Come sciogliere l'occlusione intestinale?

Trattamento dell'occlusione intestinale

Vengono somministrati in vena (per via endovenosa) liquidi ed elettroliti (sodio, cloro e potassio), al fine di compensare la perdita di acqua e sali dovuta al vomito o alla diarrea.

Quali sono le cause della morte per occlusione intestinale?

Gli episodi di blocco intestinale non gravi tendono ad avere una prognosi positiva, con una bassa percentuale di mortalità che varia dal 3% al 5%. Nei casi di blocco intestinale grave, la prognosi risulta però essere meno favorevole con un tasso di mortalità che supera il 30%.

Cosa bere per blocco intestinale?

Fondamentale è anche l'idratazione: si raccomanda quindi di bere almeno due litri di liquidi al giorno, tra acqua, infusi e tisane, brodi, succhi e/o centrifugati di frutta o verdura.
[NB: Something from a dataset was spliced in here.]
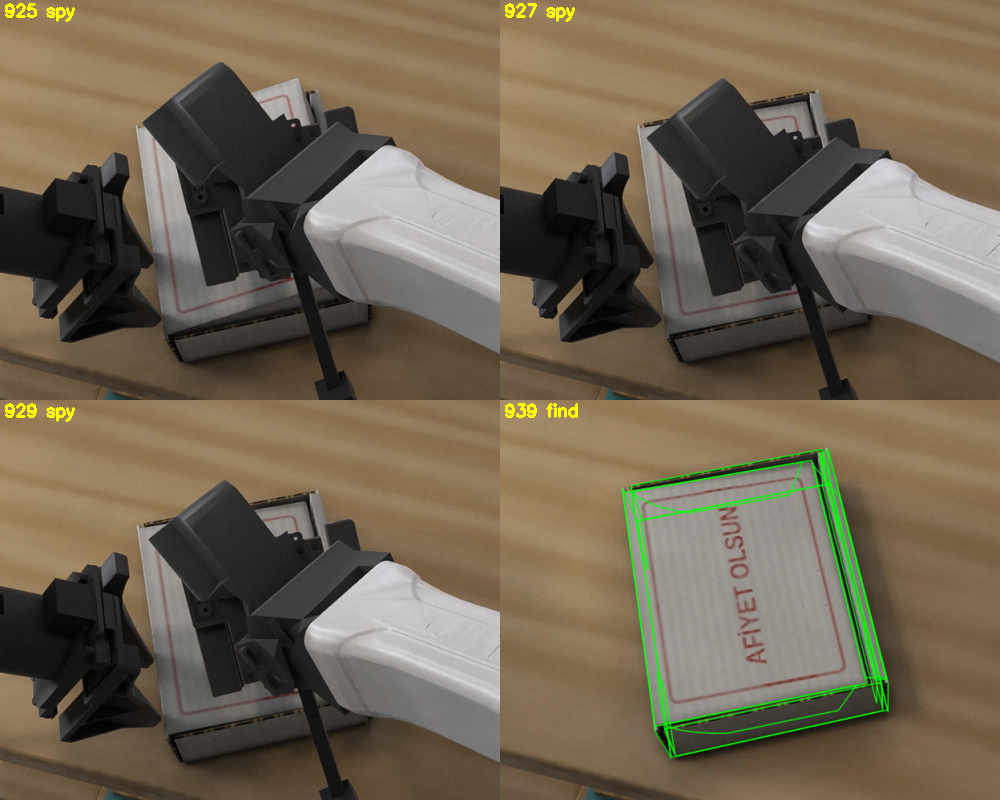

Possono essere adatti anche gli integratori con sali minerali, mentre sono assolutamente da evitare le bevande gassate e gli alcolici.

Quanto dura un blocco digestivo?

La durata del disturbo varia dalle due alle tre ore, con uno strascico di sintomi quali mal di testa e spossatezza. Le cause principali della congestione digestiva sono l'esposizione al freddo dopo un pasto abbondante o il consumo di bevande ghiacciate durante il caldo.